Investment trust boards are now increasingly conscious about the need for their company website to be an engaging, appealing and compelling proposition and a place where to linger.
This evolution of significance is quite removed from a pdf online of an annual report in days of old. Changing ownership patterns, a new demography, pension reform and the visible yardstick of PLC trading companies are raising the bar. Technology users have expectations for their journey to be easy, nimble and fun.
Winners of the AIC shareholder engagement awards in recent years included Martin Currie Global Portfolio Trust and Asset Value Investors, so this year’s winners once announced soon will be intriguing to see how new techniques and communication skills are deployed, especially as trust’s websites are metaphorical shop windows.
In practice, for enquirers, websites are not the primary portal for investor research. The websites themselves are typically destination sites for those who have already invested. So they perform a valuable function as a repository of key documents. But increasingly managers recognise that compelling individual corporate messages are critical on arrival, as all web users nowadays carry expectations of their discovery.

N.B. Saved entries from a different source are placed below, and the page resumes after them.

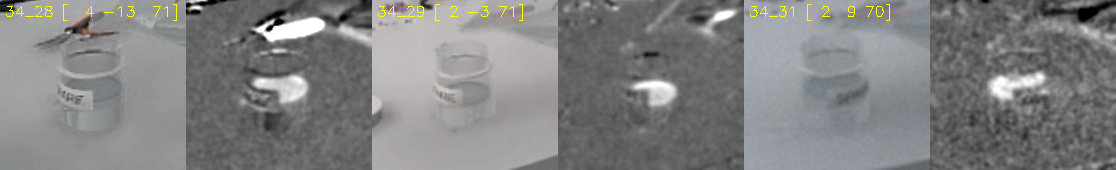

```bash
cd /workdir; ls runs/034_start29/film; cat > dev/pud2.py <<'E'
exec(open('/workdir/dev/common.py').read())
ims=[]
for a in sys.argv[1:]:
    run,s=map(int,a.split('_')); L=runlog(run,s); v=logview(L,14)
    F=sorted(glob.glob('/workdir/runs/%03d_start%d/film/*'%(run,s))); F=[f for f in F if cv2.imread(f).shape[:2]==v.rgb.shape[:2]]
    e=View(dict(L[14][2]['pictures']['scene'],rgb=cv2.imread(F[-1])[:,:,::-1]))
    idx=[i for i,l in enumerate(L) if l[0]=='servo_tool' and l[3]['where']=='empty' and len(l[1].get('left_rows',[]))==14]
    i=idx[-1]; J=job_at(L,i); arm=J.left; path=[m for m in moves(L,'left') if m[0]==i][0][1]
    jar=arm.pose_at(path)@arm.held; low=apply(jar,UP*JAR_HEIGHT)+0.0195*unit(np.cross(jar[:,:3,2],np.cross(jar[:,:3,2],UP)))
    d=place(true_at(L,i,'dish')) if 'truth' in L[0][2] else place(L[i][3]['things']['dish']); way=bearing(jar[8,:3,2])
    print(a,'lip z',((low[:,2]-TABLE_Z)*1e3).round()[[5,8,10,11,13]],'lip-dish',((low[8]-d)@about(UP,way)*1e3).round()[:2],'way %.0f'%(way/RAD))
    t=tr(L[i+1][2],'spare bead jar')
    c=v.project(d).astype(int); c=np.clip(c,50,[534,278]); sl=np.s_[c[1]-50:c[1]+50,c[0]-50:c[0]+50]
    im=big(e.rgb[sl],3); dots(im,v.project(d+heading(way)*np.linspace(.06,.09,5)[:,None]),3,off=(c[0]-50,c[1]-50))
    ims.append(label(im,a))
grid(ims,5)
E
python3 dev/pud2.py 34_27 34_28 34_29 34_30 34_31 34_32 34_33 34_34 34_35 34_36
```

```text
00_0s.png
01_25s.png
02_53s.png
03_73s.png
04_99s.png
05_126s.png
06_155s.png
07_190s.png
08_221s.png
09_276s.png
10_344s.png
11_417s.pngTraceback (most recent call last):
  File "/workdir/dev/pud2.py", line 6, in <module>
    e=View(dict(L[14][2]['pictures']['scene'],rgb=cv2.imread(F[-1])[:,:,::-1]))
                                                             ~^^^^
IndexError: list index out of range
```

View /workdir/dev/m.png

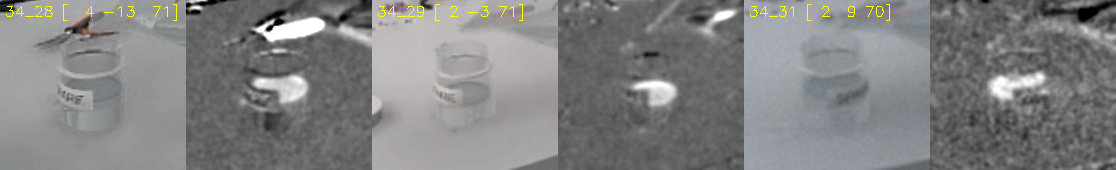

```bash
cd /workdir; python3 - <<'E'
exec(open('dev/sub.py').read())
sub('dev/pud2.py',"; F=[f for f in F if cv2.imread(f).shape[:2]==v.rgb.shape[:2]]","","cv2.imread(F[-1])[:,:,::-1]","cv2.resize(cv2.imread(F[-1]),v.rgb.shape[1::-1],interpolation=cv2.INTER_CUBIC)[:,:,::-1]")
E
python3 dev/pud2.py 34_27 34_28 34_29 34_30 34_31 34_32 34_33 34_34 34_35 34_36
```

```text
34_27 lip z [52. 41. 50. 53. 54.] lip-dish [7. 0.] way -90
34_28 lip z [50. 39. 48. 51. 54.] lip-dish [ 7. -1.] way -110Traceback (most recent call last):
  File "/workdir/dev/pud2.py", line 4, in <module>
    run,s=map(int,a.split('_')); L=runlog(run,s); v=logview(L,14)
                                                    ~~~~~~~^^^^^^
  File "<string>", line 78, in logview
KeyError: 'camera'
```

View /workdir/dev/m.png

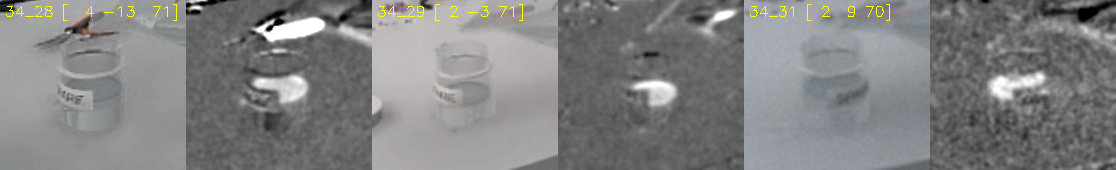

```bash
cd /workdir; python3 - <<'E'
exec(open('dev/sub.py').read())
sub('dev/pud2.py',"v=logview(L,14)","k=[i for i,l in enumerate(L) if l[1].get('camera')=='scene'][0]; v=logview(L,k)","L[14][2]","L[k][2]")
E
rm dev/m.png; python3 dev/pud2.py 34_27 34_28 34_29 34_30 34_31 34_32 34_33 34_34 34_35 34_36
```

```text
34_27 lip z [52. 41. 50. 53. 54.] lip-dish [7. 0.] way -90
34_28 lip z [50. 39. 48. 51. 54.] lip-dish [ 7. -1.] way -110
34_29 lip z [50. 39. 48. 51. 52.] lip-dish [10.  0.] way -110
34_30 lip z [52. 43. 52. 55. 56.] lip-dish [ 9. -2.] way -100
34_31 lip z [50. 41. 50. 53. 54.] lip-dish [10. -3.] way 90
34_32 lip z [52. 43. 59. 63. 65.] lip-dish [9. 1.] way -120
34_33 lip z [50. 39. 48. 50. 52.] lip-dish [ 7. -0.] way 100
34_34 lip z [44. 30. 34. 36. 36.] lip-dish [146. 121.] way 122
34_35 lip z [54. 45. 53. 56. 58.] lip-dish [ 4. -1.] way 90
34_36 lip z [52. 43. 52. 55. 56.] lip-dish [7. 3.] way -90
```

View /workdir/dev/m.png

In some instances, it is easier for independent and smaller asset managers to score in the creative process here, as larger firms tend to adapt their mutual fund sites which have different constraints. Trusts are independent client companies and not just manager products with prefixed labels alone. This can pose strategic marketing questions on brand hierarchy and the relationship between the brands. Are the trusts “endorsed brands”, “standalone identities” or servants of the manager “master brand”? There are merits to define the leverage each brand identity contributes to attract visitors. In many instances, 75% of all visitors are “pulled” to the website by paid-for means, no longer is splendid isolation and a website just being published a sufficient reason for people to visit.
Visitors shorthand their digital experiences swiftly into definitions of appeal, engagement and their understanding. Insisting, as if a benefit, that this sector is, the old refrain, “investment trusts are the best kept secret in the City”, can nowadays sound a thin defence of lack of engagement. Competitor sites are after all just a keystroke away, inviting the invisible but powerful cohort of self-directed audiences to space.